Caso Apple: Parigi apre un'inchiesta sul rallentamento degli iPhone

L'azienda della Mela ha recentemente riconosciuto di rallentare temporaneamente i vecchi modelli di smartphone, in relazione al deterioramento della batteria, anche se ha negato di aver fatto qualcosa per accorciare la vita dei suoi dispositivi.

I produttori si affannano a ribadire come non ci sia alcun invecchiamento precoce delle meraviglie tecnologiche che lanciano sul mercato con l'obiettivo di spingere i consumatori alla loro sostituzione. Il colosso americano è accusato di aver ridotto volontariamente le prestazioni dei cellulari.

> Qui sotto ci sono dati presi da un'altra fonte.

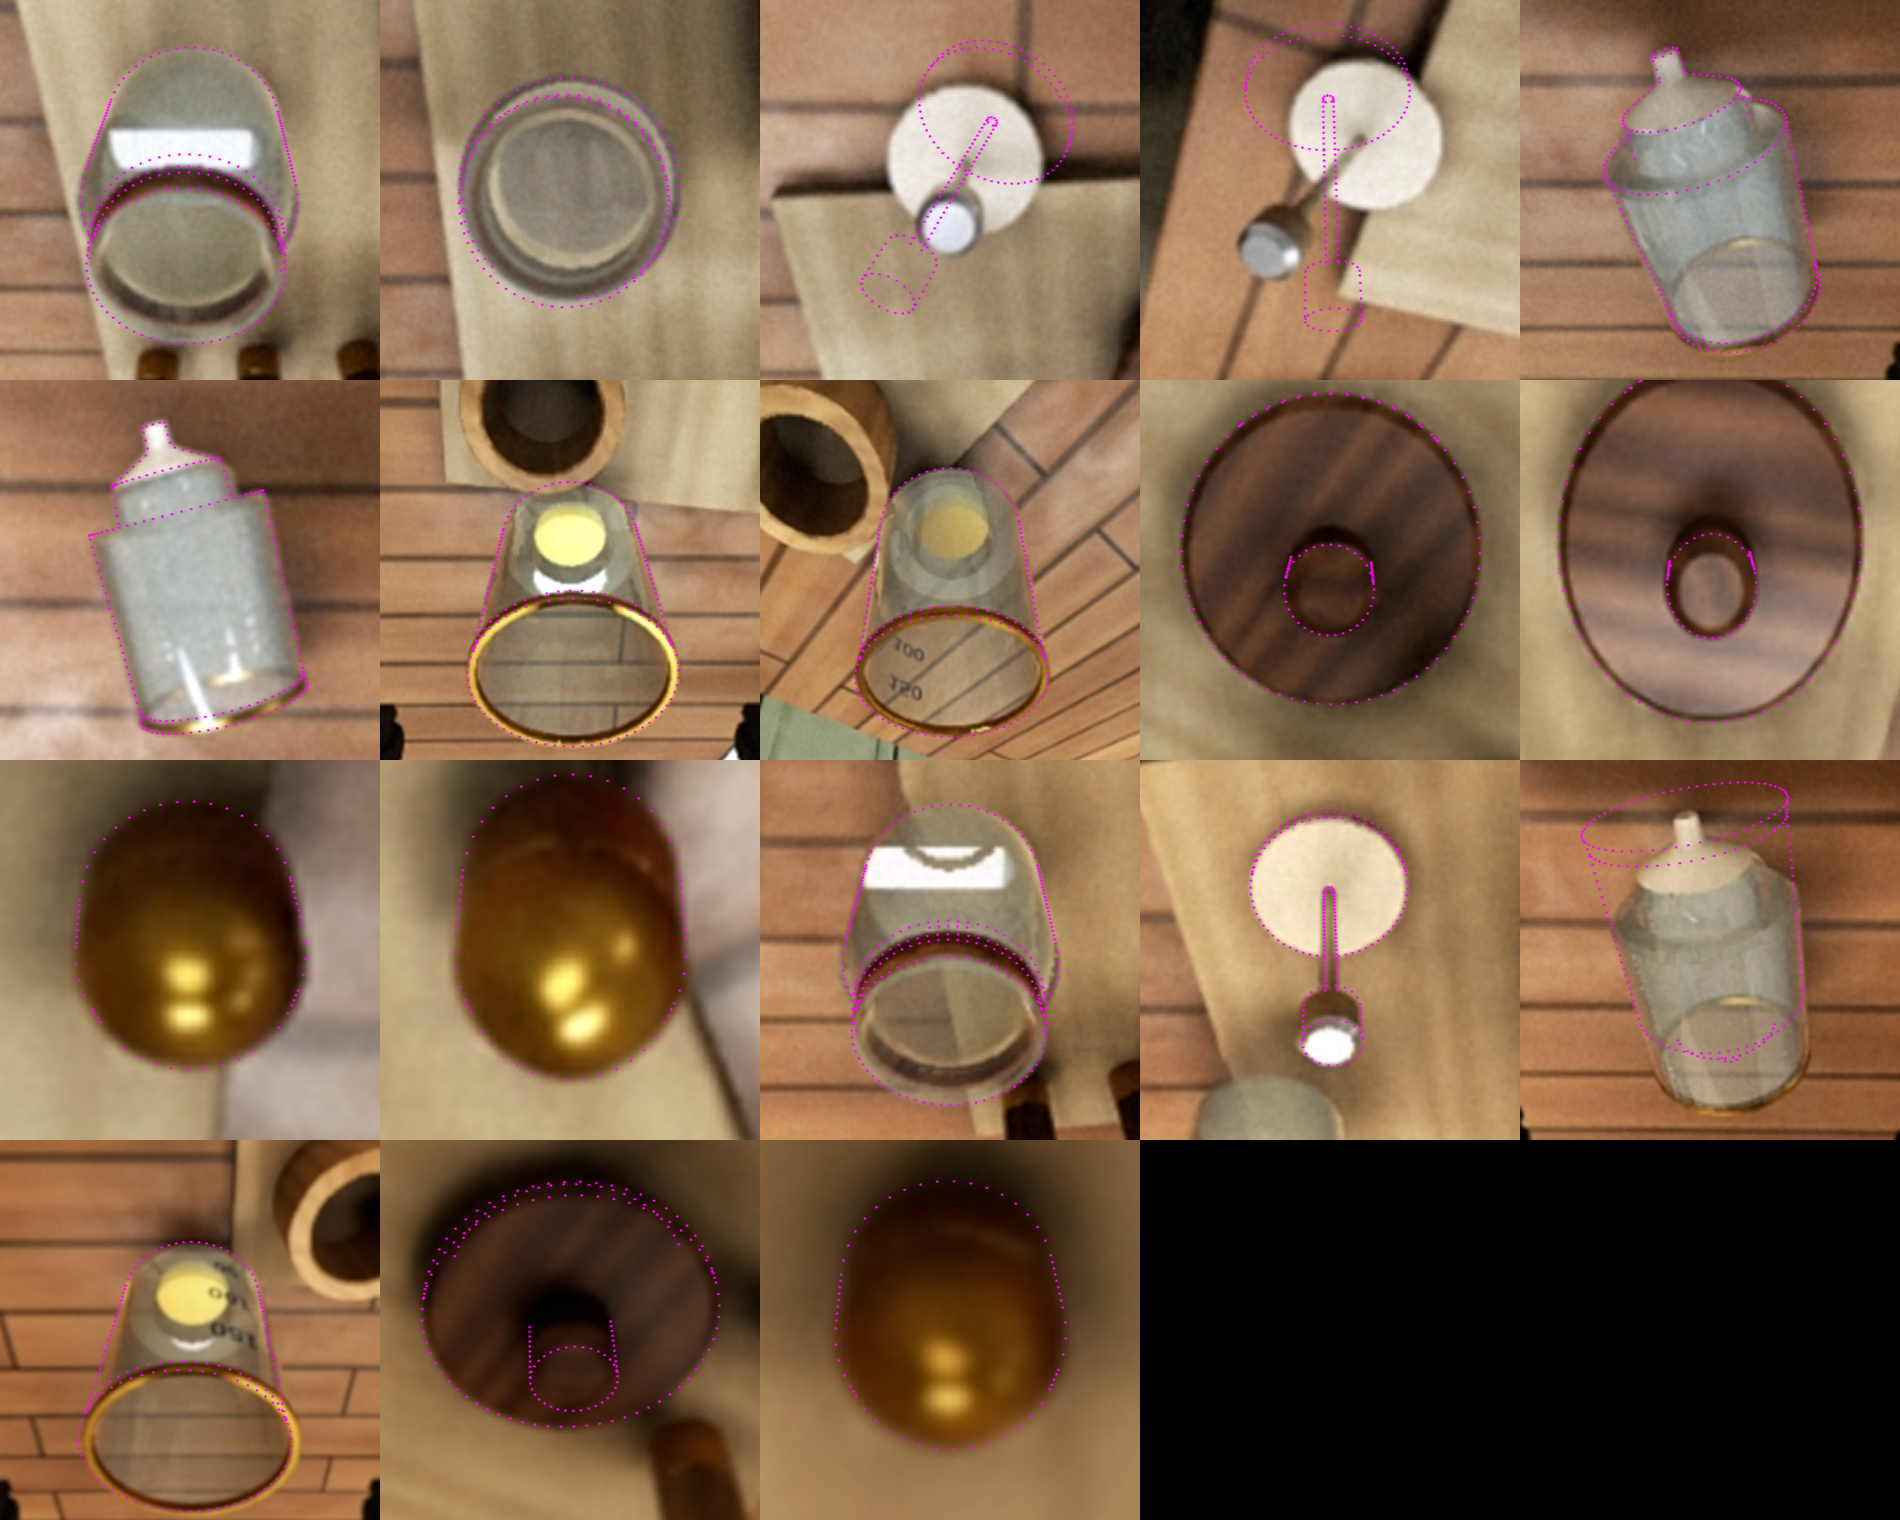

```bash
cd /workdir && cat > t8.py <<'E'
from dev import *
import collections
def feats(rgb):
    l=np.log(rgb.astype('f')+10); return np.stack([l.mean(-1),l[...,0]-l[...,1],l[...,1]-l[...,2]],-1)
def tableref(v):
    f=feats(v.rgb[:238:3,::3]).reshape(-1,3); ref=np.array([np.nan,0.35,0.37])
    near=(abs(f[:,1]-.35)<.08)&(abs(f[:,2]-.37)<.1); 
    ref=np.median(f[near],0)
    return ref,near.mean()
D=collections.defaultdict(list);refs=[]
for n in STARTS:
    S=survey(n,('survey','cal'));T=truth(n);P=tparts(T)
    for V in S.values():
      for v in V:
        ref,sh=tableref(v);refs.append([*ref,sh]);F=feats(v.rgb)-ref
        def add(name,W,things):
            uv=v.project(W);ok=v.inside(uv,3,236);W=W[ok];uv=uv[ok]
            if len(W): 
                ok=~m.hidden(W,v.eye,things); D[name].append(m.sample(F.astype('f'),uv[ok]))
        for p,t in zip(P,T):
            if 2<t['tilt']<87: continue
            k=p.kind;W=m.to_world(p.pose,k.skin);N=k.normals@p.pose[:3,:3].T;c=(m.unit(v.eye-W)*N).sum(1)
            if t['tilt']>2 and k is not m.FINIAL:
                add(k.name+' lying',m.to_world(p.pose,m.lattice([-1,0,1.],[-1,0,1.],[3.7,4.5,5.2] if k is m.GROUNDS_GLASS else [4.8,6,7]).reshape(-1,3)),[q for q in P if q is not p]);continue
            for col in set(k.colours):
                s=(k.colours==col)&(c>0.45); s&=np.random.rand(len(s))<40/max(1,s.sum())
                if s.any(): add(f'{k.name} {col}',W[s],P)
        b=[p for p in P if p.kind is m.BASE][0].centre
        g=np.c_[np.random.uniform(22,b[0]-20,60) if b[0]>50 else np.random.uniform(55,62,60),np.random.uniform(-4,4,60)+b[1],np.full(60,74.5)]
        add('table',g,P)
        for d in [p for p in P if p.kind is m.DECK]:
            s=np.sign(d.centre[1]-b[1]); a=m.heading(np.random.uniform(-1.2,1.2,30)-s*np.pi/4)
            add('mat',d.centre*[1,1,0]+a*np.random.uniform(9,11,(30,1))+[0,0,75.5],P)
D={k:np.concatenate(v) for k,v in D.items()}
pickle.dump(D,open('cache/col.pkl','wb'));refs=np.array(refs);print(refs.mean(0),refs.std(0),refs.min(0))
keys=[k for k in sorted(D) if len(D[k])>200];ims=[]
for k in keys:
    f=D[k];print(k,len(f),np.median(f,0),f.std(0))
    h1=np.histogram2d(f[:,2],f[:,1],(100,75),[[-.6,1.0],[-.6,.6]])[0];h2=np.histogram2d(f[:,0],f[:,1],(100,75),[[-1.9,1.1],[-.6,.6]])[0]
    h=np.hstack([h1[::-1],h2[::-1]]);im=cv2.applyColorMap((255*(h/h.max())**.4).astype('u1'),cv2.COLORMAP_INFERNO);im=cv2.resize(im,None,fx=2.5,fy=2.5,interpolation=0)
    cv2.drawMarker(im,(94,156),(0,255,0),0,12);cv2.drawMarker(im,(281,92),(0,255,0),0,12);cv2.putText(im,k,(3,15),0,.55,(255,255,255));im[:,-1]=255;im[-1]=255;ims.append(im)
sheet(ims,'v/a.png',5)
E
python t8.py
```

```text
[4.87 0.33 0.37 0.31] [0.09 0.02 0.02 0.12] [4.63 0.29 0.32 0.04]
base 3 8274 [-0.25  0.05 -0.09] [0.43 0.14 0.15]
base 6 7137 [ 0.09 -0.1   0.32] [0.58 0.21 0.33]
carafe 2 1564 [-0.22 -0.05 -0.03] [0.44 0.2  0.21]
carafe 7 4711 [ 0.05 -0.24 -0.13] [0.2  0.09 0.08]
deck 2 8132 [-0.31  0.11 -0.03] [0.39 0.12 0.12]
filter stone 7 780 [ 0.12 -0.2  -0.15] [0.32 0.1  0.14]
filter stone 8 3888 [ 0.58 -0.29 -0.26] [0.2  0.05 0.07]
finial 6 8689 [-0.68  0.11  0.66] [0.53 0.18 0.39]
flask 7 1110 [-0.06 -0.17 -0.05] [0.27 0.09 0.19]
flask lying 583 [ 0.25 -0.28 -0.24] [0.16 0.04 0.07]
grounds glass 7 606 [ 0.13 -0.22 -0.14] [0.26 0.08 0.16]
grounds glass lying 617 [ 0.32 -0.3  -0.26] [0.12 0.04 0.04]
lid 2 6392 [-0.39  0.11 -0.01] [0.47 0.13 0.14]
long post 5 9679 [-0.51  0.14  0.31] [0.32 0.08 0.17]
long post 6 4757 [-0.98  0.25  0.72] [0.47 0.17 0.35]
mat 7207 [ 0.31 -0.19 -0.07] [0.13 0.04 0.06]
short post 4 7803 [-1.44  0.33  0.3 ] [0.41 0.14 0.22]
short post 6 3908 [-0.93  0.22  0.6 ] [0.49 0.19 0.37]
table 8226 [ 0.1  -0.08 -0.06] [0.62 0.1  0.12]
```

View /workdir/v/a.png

A guidare l'inchiesta francese è l'agenzia per la tutela dei consumatori del ministero dell'economia e arriva in seguito ad una denuncialegale presentata a dicembre dal gruppo che tutela il consumatore chiamato Stop Planned Obsolescence (Hop), secondo cui la Francia è il terzo paese ad indagare su Apple dopo Israele e gli Stati Uniti per obsolescenza pianificata sull'iPhone ma è l'unico paese in cui il presunto reato si considera un crimine. Un rallentamento dovuto in particolare al deterioramento della batteria.

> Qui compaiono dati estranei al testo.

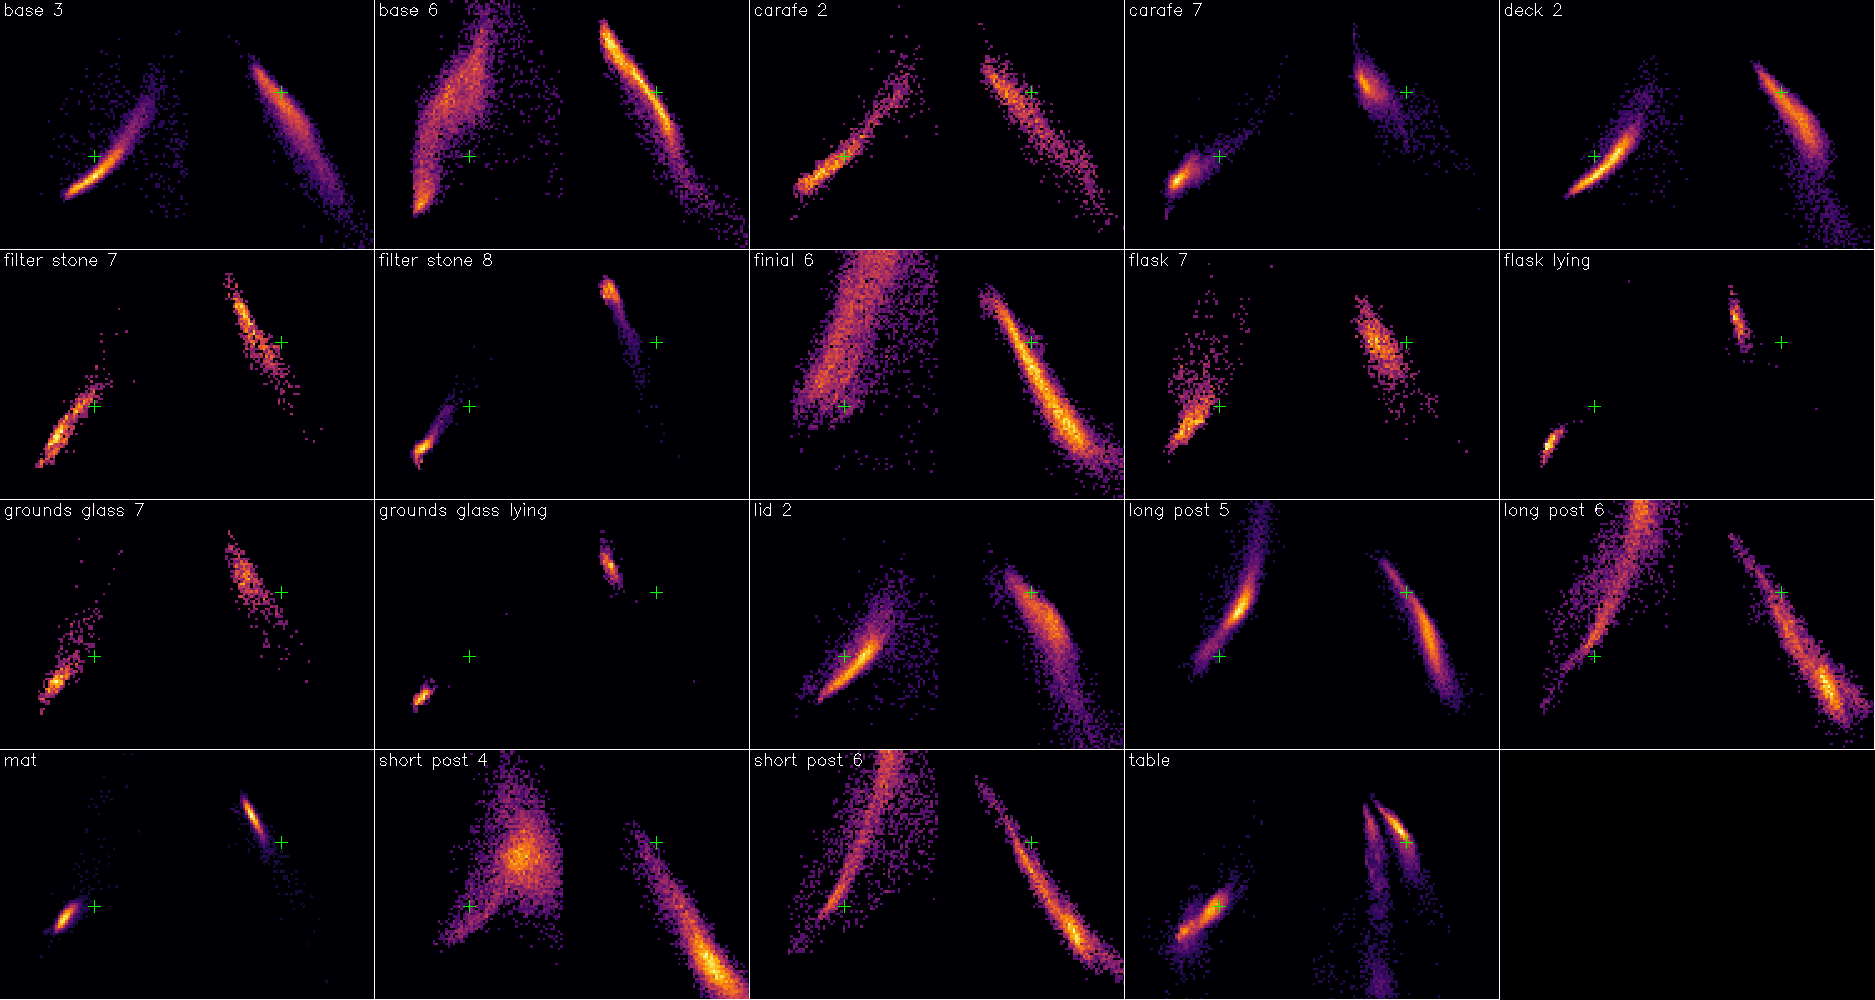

Se è vero che tutte le cose sono soggette allo scorrere del tempo, che non lascia intatti noi figuriamoci gli oggetti che usiamo quotidianamente, in realtà tantissime cose, forse troppe e soprattutto in ambito tecnologico, vengono alla luce già con una sorte di tempo massimo in cui funzionare, per poi esaurirsi ed essere cambiate necessariamente, e proprio questa cosa sta creando un'ondata di polemiche e sdegno in Francia. Così come nei numerosissimi casi che si sono già visti e che riguardavano le infrazioni di brevetti con Cupertino nella posizione di accusatrice e accusata, è verosimile pensare che anche in questo caso si andrà fino in fondo e ci sarà una decisione che sarà, in ogni caso, discussa. Nel caso di condanna si può addirittura arrivare fino a due anni di carcere e una multa che può passare da un minimo di trecentomila euro, ma che può arrivare fino al 5 per cento del volume di affari dell'azienda ritenuta colpevole. In Italia una legge analoga non esiste. Ora è tutto nelle mani degli esperti della Direzione generale per la concorrenza, il consumo e la repressione delle frodi (Dgccrf).

No comment. Apple non ha voluto commentare la notizia. Per recuperare la fiducia dei propri clienti, l'azienda ha deciso un taglio dei prezzi delle batterie fuori garanzia (a partire dall'iPhone 6) di sessanta euro, passando da 89 a 29 euro.